None of this is to suggest that the world of Speed Racer is some kind of placid utopia. On the contrary, the World Racing League is a hotbed of criminality, a sort of velvet-glove/iron-fist situation in which double-dealing, insider trading, and stock manipulation by the sport’s big corporate sponsors and car manufacturers is aided by a network of organized-crime race fixers. Speed comes to learn that the finishing order of the major races is often predetermined by the sponsors in advance, and that many drivers — whether willingly or as the result of blackmail — function effectively as guns for hire, either paid to take out honest competitors or forced to take a dive so that the crooked ones can advance to victory lane. The fortunes of the companies associated with the winning and losing cars fluctuate accordingly, allowing their corporate overlords to cash in based on their foreknowledge of how the races will be run. (This is all spelled out in a handful of preposterously dense exposition scenes that, in the Wachowskis’ baroquely scripted way, feel nearly as disorienting as the psychedelic visuals.)

But the regulations these entities violate are all racing-related, not environmental in nature. Royalton Industries, the biggest and baddest of the companies that dominate Speed’s sport, wants simply to cash in on fixed races, not to belch filth into the atmosphere from its cars or the process of constructing them. Its overall goal is to consolidate control over the world’s two transponder factories and thus monopolize one of the sources of clean power that literally drive the sport.

Snake Oil looks over Speed Racer Image: Warner Bros. Pictures

And even so, guess what? Speed’s incorruptibility and his skill behind the wheel prove to be Royalton’s undoing. The company’s eponymous head honcho’s wicked ways both on and off the track are exposed to the world by Speed’s heroism; the film ends with a shot of Royalton behind bars, with the caption “CHEATERS NEVER PROSPER” beneath it.

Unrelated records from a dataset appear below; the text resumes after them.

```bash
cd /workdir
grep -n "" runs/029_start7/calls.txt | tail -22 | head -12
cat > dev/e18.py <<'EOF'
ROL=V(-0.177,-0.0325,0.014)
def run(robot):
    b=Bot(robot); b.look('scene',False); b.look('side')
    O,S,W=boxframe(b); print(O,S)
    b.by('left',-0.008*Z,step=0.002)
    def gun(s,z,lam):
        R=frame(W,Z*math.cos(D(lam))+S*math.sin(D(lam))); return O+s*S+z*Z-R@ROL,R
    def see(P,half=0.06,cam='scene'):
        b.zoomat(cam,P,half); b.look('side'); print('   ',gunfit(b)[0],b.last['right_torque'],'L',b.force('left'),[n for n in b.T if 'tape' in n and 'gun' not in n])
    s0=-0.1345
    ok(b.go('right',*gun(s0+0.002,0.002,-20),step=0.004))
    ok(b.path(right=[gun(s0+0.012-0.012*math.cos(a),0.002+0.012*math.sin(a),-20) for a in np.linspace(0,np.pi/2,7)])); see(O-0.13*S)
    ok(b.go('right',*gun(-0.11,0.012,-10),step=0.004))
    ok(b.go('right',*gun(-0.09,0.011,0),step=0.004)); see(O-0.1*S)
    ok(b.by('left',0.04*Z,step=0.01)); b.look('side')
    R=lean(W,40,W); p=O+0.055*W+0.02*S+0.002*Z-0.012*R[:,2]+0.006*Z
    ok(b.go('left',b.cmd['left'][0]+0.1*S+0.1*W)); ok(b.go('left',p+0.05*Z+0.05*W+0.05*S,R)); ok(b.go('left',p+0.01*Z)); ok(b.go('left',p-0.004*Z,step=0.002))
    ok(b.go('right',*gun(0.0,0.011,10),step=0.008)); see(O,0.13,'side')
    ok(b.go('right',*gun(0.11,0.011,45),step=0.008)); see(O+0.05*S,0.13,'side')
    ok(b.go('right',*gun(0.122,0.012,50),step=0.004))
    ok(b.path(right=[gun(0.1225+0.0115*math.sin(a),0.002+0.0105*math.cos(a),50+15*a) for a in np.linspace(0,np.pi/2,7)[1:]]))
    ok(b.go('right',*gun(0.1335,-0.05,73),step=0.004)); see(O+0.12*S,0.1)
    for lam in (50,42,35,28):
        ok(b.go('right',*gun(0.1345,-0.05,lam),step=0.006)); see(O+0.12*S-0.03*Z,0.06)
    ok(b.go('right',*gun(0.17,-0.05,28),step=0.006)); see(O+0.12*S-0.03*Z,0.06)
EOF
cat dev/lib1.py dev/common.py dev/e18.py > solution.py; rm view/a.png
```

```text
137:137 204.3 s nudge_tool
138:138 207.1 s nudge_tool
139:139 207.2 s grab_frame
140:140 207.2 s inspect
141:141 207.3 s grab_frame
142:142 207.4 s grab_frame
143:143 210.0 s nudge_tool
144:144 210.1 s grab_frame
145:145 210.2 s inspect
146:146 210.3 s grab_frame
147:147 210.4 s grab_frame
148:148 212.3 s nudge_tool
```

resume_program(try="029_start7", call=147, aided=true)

Obviously, we should all be so lucky. Indeed, one of the great pleasures of watching Speed Racer in this day and age is this other fantasy of freedom. In the freedom from corporate greed and the lying, thieving billionaires who benefit from it, and from the catastrophe of climate change itself. It’s a lot easier to imagine a world in which CHEATERS NEVER PROSPER when the world itself isn’t under constant assault from their rampant pollution, deception, and manipulation of the political process to serve their own ends. In this candy-colored future, where there’s a car straight out of F-Zero in every driveway and gas stations exist only in the imagination, there’s room for a race-car driver to vroom his way to victory, over both his competitors and the conglomerates that back them. Speed is free to make art — the word that his mother pointedly uses to describe what he does out on the track — without any climate-destroying byproducts. It’s a beautiful vision, both visually and emotionally, of a world unfettered by the ticking time bomb of global warming and the bastards who lit the fuse.

You can feel that fantasy truly take hold in the final lap of Speed’s climactic Grand Prix race, when he’s left all his challengers in the dust, and all that remains is to cross that finish line to the raucous cheers of the crowd, the announcers, and his family and friends. The film positively explodes into an eye-melting, spacetime-warping visual representation of that final victory. Imagine if the final moments of Luke Skywalker’s Death Star attack run were witnessed by a capacity crowd while somehow taking place on the Rainbow Road course of a Mario Kart game and you’ve come close to the ecstatic feeling of the sequence. In those moments, it’s easy to imagine overcoming impossible odds, be they personal or political.

So what if that triumph is fictional? We too need fuel to fire our desire for change and the will to see it done. If it comes in the form of a failed blockbuster, the visual genius of which has turned it into a cult classic, so be it. Fire up the Bernoulli Convergenator and floor it.